One such warning voice comes from Ed Kilgore; writing in New York magazine, he called inflation “poison for progressive politics.” And another warner is Timothy Noah; in the pages of The New Republic, he declared, “Inflation is death to progressive governance because it makes people feel that the government is spinning madly out of control.”
Interestingly, both writers took on a notably resigned tone; that is, neither seemed optimistic that the youngsters were going to heed the advice of their elders. We can observe: As with so many things, every new generation seems to think that the old rules apply only to geezers; for the young, This time it’s different. And this is how each generation usually learns the hard way.
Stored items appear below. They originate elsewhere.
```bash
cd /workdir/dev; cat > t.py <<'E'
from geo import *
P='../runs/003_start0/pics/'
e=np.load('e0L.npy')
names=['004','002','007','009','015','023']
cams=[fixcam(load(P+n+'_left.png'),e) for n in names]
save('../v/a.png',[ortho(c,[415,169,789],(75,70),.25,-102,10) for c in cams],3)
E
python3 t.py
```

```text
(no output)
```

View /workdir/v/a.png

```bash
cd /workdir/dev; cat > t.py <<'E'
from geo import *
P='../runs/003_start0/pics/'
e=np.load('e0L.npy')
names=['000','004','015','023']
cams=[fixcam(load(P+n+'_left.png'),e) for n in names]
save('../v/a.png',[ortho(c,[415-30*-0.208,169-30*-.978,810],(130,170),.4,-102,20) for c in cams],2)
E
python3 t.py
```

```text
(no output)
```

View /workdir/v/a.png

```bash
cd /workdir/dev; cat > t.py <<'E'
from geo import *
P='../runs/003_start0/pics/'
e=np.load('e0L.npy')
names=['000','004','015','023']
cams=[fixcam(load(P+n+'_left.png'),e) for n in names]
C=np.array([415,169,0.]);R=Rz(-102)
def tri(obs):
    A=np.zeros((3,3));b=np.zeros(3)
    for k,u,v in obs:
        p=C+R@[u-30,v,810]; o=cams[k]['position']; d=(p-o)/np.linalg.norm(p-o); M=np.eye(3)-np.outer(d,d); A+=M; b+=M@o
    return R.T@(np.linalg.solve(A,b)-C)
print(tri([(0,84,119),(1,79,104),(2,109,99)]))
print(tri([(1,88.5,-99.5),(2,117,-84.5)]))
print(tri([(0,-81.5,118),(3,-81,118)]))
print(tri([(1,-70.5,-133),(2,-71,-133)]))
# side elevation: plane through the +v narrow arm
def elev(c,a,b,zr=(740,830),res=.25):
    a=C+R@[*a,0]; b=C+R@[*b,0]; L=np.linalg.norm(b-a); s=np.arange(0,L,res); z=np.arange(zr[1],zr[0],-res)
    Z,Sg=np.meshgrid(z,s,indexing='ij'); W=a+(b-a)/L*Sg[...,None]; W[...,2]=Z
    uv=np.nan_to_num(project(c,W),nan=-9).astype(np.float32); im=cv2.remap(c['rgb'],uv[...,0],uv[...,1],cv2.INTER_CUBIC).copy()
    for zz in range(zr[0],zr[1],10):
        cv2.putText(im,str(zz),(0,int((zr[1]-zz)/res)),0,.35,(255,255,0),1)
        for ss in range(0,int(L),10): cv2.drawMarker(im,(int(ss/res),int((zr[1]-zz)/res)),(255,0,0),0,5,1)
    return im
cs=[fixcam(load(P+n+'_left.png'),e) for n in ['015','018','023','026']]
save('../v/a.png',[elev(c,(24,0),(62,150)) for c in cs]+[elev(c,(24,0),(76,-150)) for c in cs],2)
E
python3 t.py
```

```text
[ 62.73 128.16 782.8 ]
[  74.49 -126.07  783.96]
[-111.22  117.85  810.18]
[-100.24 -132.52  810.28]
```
Yet in the meantime, over the next few years, the broad mass of voters–the folks that Kilgore and Noah are worried about–will get a say. And if history is a guide (and it is), the folks won’t like stagflation.
In fact, instinctively, many voters will be looking to the supply-side, thinking about not only tax cuts and more energy as a source of growth, but also about other supply-expanding policies. For instance, there’s Operation Warp Speed, which lights a beacon on the path toward the fast-track production of innovative medicines. And there’s space tourism, which could be the launchpad for a host of new space ventures and industries. These and other tech breakthroughs would increase supply, and thus would help hold down prices.
Yet in the short run, as we look for historical precedents to inform our political thinking, we might look back to the political capper on the 1970s, which was the 1980 election. In that year, Jimmy Carter’s demand-side pessimism was pitched against Reagan’s supply-side optimism.
Reagan won that election in a landslide, and that victory provides a promising template for 2024.